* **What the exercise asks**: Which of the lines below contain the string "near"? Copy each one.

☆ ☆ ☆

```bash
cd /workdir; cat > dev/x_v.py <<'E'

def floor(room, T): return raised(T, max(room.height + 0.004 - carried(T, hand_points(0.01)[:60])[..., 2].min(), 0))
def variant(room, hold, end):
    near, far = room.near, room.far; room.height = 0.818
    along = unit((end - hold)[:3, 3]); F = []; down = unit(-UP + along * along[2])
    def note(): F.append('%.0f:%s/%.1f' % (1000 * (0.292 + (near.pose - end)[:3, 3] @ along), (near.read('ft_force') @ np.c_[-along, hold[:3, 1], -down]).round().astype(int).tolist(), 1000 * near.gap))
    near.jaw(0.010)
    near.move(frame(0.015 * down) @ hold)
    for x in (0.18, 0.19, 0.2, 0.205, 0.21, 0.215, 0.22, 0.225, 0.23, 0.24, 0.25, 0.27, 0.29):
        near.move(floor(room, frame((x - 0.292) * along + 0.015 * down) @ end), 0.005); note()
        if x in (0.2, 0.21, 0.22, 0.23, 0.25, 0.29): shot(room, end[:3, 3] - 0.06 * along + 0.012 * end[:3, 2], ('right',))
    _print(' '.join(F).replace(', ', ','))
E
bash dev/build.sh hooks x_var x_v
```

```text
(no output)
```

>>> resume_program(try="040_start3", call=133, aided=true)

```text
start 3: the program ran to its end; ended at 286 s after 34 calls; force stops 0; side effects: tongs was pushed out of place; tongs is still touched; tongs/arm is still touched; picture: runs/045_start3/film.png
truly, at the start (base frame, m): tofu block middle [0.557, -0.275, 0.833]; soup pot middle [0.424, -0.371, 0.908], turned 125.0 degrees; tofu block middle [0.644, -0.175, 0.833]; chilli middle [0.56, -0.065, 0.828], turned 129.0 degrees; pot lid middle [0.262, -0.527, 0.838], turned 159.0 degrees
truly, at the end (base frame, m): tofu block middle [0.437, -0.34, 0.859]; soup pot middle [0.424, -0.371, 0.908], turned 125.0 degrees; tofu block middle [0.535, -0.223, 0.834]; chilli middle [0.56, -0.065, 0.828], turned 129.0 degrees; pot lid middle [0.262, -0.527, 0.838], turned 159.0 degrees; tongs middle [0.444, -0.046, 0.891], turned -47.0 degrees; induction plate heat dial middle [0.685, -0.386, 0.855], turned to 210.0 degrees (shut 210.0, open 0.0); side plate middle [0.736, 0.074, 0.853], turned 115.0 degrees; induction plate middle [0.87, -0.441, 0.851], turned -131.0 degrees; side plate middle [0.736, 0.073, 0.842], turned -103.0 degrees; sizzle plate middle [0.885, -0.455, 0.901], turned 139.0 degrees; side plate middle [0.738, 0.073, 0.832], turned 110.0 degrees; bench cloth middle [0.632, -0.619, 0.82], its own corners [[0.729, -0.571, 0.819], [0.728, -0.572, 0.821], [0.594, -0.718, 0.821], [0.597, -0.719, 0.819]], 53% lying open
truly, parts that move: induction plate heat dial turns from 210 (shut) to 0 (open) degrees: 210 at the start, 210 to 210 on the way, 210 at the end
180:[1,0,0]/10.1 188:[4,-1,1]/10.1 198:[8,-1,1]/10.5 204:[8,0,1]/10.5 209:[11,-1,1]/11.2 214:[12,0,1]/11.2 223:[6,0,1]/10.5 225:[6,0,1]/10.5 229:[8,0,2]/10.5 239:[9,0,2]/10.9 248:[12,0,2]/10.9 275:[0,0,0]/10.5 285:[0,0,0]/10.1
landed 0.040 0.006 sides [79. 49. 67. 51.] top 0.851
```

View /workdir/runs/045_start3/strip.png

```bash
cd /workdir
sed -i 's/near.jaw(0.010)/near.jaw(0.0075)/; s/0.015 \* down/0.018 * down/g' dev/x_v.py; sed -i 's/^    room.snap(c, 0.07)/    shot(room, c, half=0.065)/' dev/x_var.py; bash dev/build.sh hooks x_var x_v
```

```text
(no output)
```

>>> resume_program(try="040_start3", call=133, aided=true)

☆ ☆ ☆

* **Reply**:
    near, far = room.near, room.far; room.height = 0.818
    def note(): F.append('%.0f:%s/%.1f' % (1000 * (0.292 + (near.pose - end)[:3, 3] @ along), (near.read('ft_force') @ np.c_[-along, hold[:3, 1], -down]).round().astype(int).tolist(), 1000 * near.gap))
    near.jaw(0.010)
    near.move(frame(0.015 * down) @ hold)
        near.move(floor(room, frame((x - 0.292) * along + 0.015 * down) @ end), 0.005); note()
sed -i 's/near.jaw(0.010)/near.jaw(0.0075)/; s/0.015 \* down/0.018 * down/g' dev/x_v.py; sed -i 's/^    room.snap(c, 0.07)/    shot(room, c, half=0.065)/' dev/x_var.py; bash dev/build.sh hooks x_var x_v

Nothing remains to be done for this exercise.